M. Jérôme Cahuzac, ministre délégué. Défavorable : ce n’est pas au droit fiscal de régler ces questions.

(L'amendement n° 59 n'est pas adopté.)

Rappel au règlement

M. le président. La parole est à M. Hervé Mariton, pour un dernier rappel au règlement.

M. Hervé Mariton. Monsieur le président, nous avons connu hier un incident dû à nos collègues socialistes qui, peu ardents à voter l’article premier, sont arrivés tardivement et ont obtenu un résultat beaucoup plus juste qu’ils ne l’espéraient. (Exclamations sur les bancs du groupe SRC.)

On constate ce soir que le même phénomène s’est reproduit concernant l’article 2. Il y a manifestement, du côté de la majorité, bien peu d’ardeur à voter ce collectif injuste. (Exclamations sur les bancs du groupe SRC.)

J’ajoute, monsieur le président, que l’intention que vous avez un instant manifestée de rouvrir les opérations de vote n’était pas très élégante.
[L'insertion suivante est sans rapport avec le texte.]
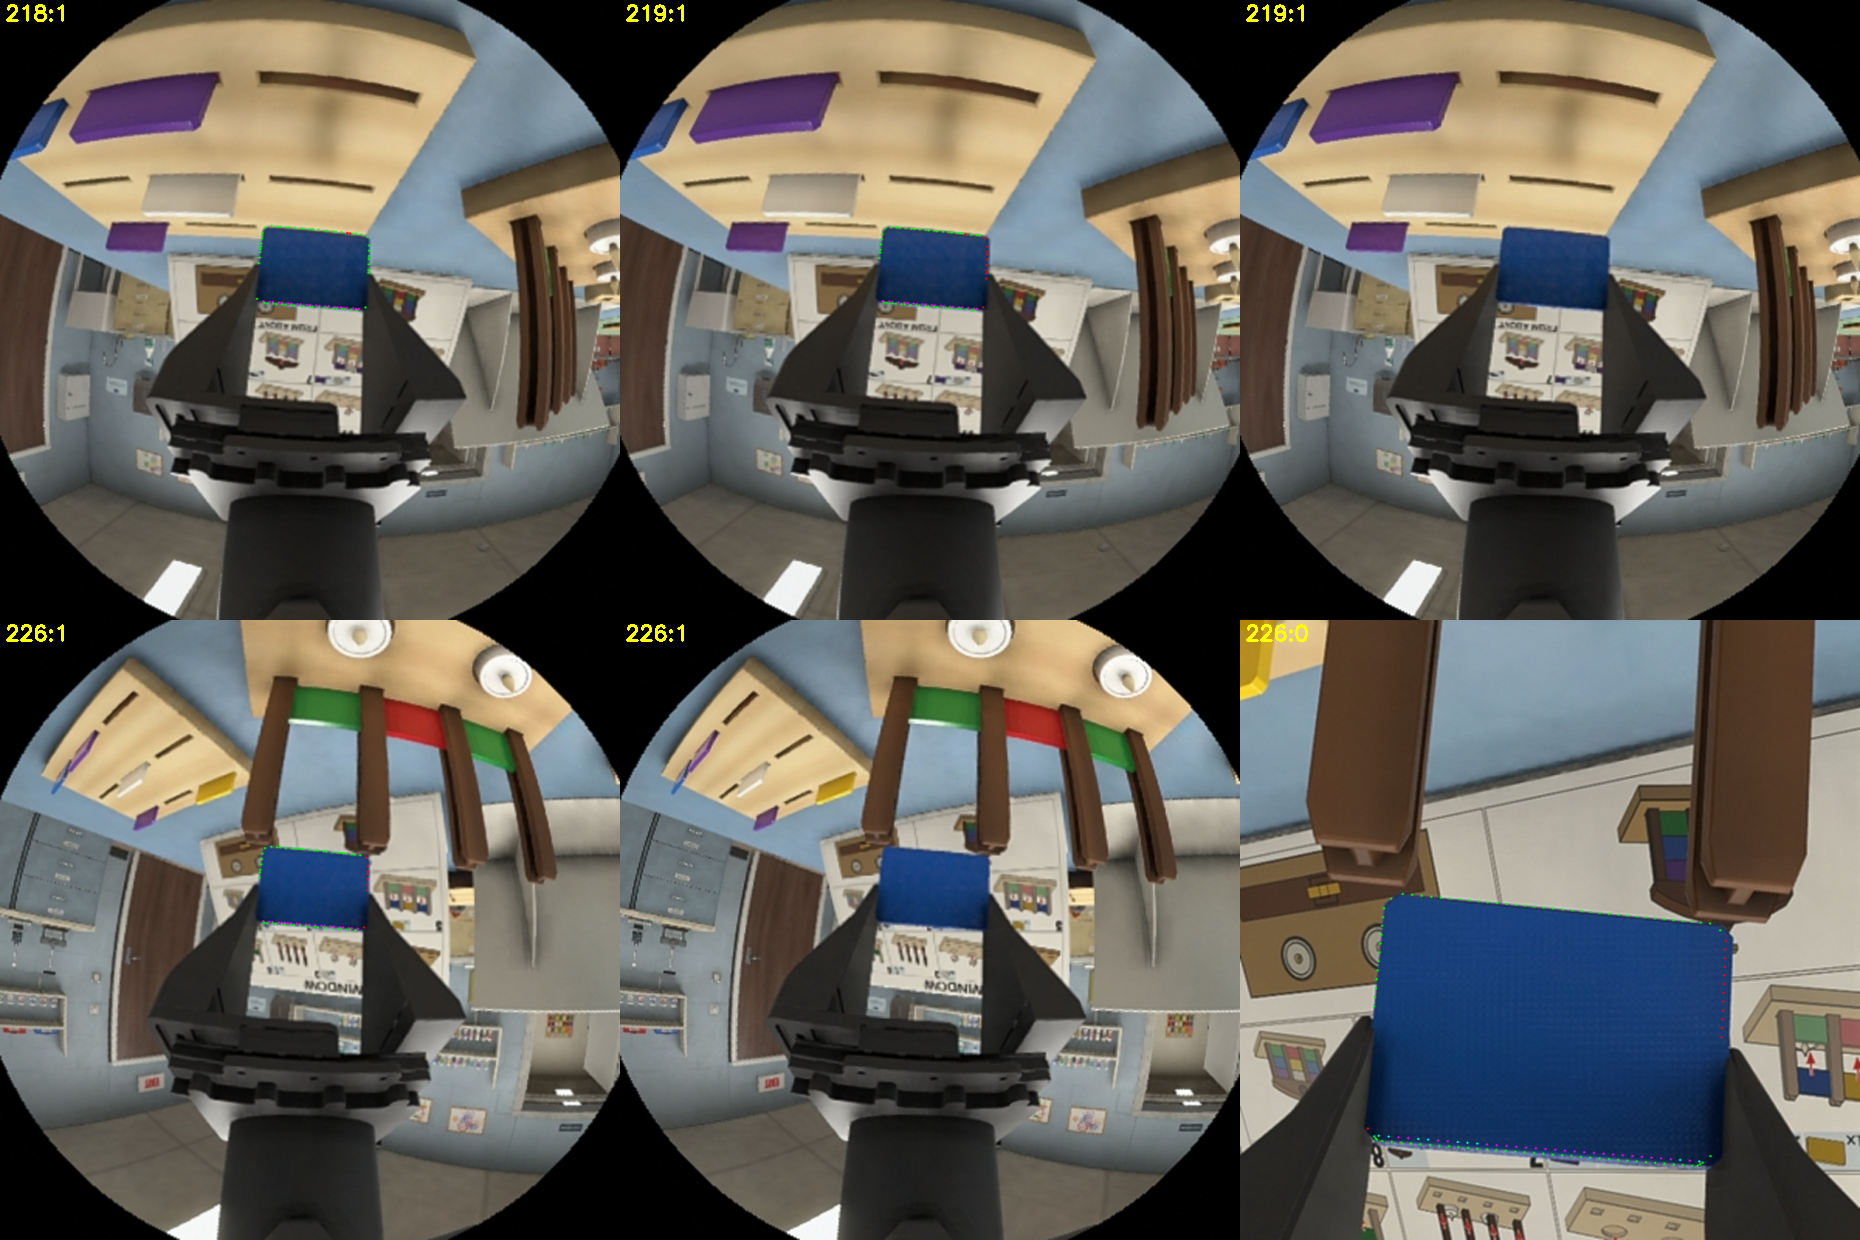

M. le président. Cela était dû, monsieur Mariton, à l’ardeur qui était la mienne à faire voter cet article 2 ! Mais comme la majorité l’a finalement adopté, cela n’a posé aucun problème.

2

Ordre du jour de la prochaine séance

M. le président. Prochaine séance, jeudi 19 juillet 2012 à neuf heures trente :

Suite de la discussion sur le projet de loi de finances rectificative pour 2012.

La séance est levée.

(La séance est levée le jeudi 19 juillet 2012 à une heure quarante.)